Some of what I’ve discussed here are my own elaborations, related ideas from other books I’ve read, but they fit in neatly with Citro’s.  He describes a world behind the world we know, shaped by the ‘field’ through the ‘code’, the structure that underlays it.  It’s influences are not stymied by our refusal or ignorance…our response, however, our ability to effectively live in the world, even to survive into the future, will be dependent on this.  It cannot be any other way.  As we become more powerful actors in this world it becomes more essential that we understand the world and our effect on it…if we have any hope of surviving.  Read Citro’s book!

A few other source books:

Stephen Hawking, A Short History of Time, everyone needs some kind of introduction to the world of Quantum Physics, its basic concepts.  This may be too technical for some readers, less so for those with more of a science background.  You might want to go to this site for a few options to books for laymen.

Mae Wan Ho, The Rainbow and the Worm: the Physics of Organisms, the first book on this topic I read.  First published in 1998 with later updates and editions. Ho was a Geneticist who became fascinated by the physics of living organisms, a topic that was then little studied.  For a scientist her writing is very accessible.
Living Rainbow H20. 2012.  This book, written by Ho, served as an introduction for me to the unique physics and properties of water molecules and their all important role in living organisms

Ervin Laszlo, Science and the Akashic Field, Laszlo has been central to the larger discussion of the unified field theory, the theory of everything.  He is cited by Citro above.  His is a rare and remarkable mind, a man who began his career as a concert pianist and has gone on to become a Renaissance man of science, joining separate theories into a remarkable whole.

Lynn Margulis and Dorian Sagan, The Garden of Microbial Delights: A Practical Guide to the Subvisible World.  Lynn Margulis was an evolutionary theorist and biologist most widely known for her work on Gaia Theory with James Lovelock, but who was a seminal thinker in the world of symbiosis and the evolution of the cell and, by extension, of higher organisms.  She was a prolific writer and her most accessible titles are several and are co-authored with her son Dorian Sagan.  Her evolutionary work is essential to understanding life today.
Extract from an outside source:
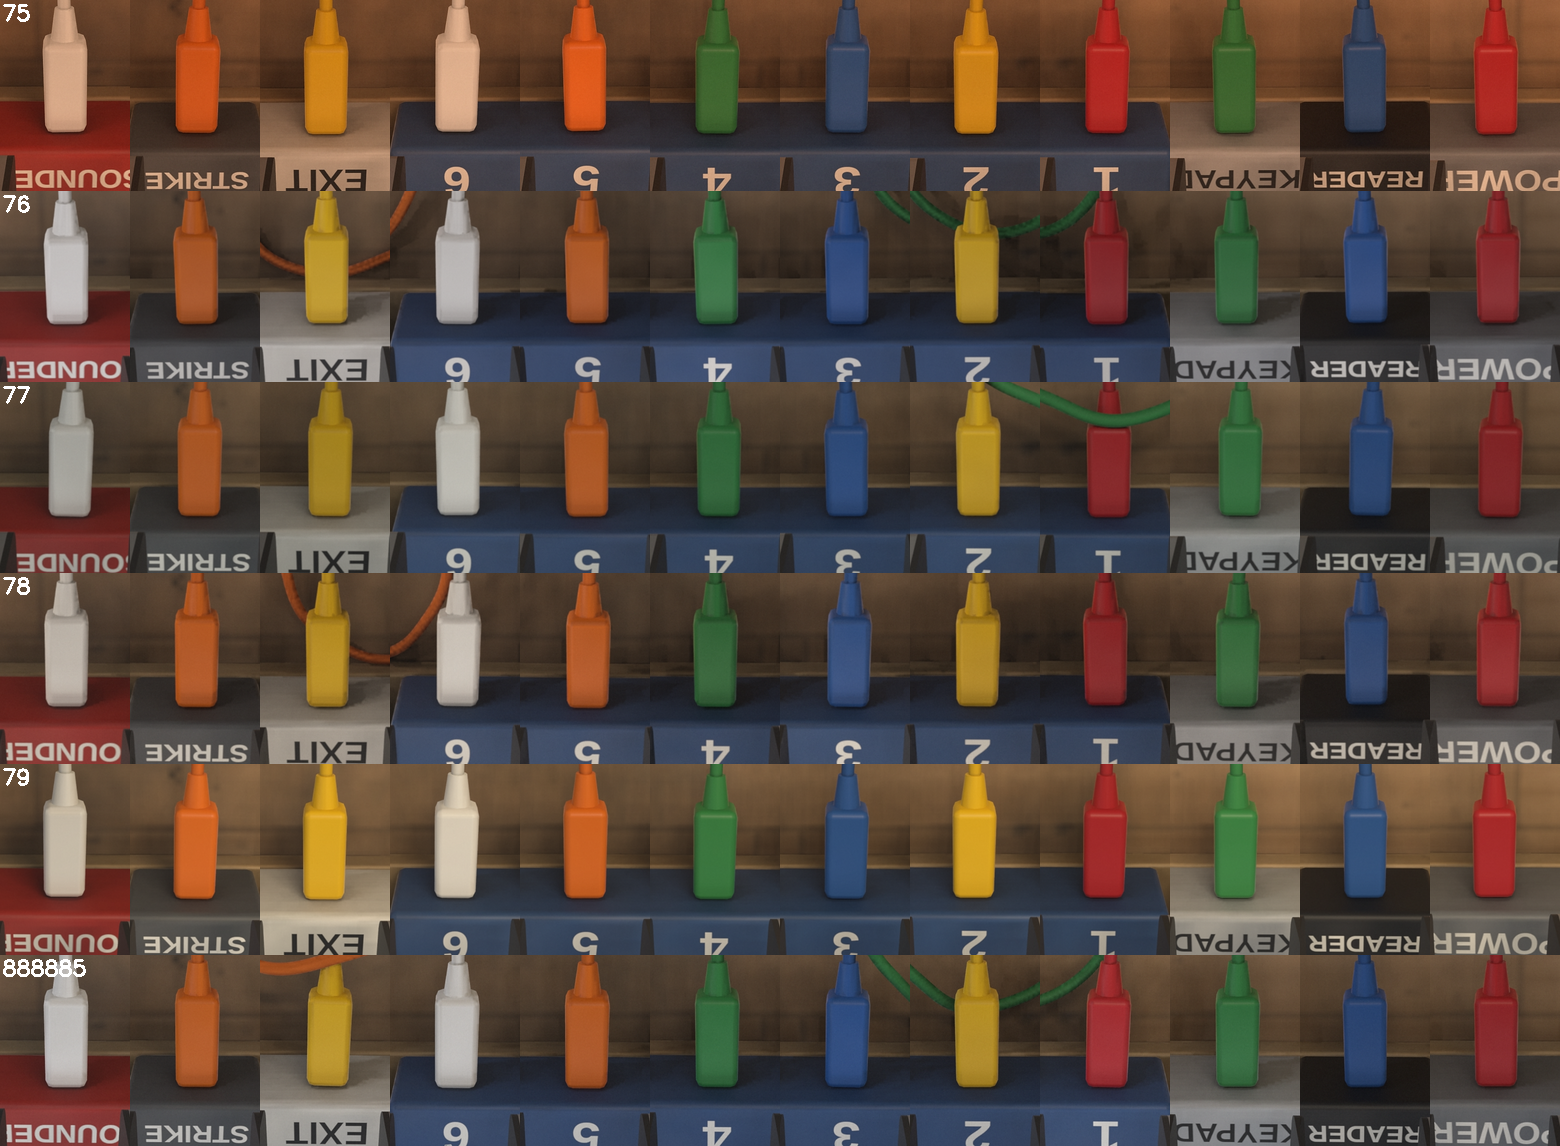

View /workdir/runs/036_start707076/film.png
I first read Gerald Pollack’s, Cells, Gels and the Engines of Life: A New, Unifying Approach to Cell Function.  It filled in gaps I had after reading Ho’s books above.  Pollack is a bio-medical engineer who worked on various artificial organs, tissues and pieces of equipment and became fascinated by the surprisingly little studied molecule of water of which much was assumed, but little known.  He is the founder and driving force behind the Pollack Lab, which focuses on H20 and its capacities as it moves in and out of the liquid state to the previously little known fourth state of water.  The lab is part of the Bioengineering Department at the University of Washington.  His later book, The Fourth Phase of Water: Beyond Solid, Liquid, and Vapor provides a more rigorous, but still understandable, explanation of their work.